Published: Thu, September 27, 2001 @ 12:00 a.m.



This is the fifth consecutive year the House approved the Traficant amendment.

By DAVID SKOLNICK

VINDICATOR POLITICS WRITER

YOUNGSTOWN -- The House of Representatives approved an amendment offered by U.S. Rep. James A. Traficant Jr. that would permit the military to assist federal law enforcement officers with drug interdiction and counter-terrorism at the U.S. borders.

"Never has America been more threatened and let me ask this question of Congress: How do you defend your home if your front and back doors are unlocked, and they are unlocked," said Traficant, of Poland, D-17th, on the House floor.

The House approved Traficant's amendment by a 242-173 vote. This marks the fifth consecutive time this proposal has received House approval. It died in the House-Senate conference the previous four times, said Charles Straub, Traficant's spokesman.

But Traficant is hopeful it will be enacted into law in light of the Sept. 11 terrorist attacks, Straub said.

Amendment details: The amendment authorizes the Department of Defense to assign troops to assist the Border Patrol, Immigration and Naturalization Service, and Customs Service at the nation's borders, including the inspection of cargo, vehicles and aircraft at points of entry.

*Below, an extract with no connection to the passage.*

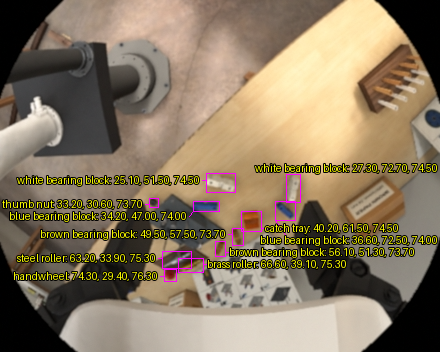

That assistance can be provided only at the request of the attorney general, secretary of the Treasury, the director for homeland security or the president.

The troops have the authority to detain people but no authority to make arrests, and they must be accompanied by federal law enforcement agents during patrols.

"We have a responsibility to secure our nation," Traficant said on the House floor. "This is a national security location, our borders. What do we stand for if we can't secure our borders? How many more Americans will die? And I hate to say this, but I assure you they will."

Reasons for 'no' votes: The congressmen who voted against the amendment did so for a variety of reasons, including their concerns that the proposal was a shot against Mexico and legal immigration across that border, Straub said. But that is a misconception, he said.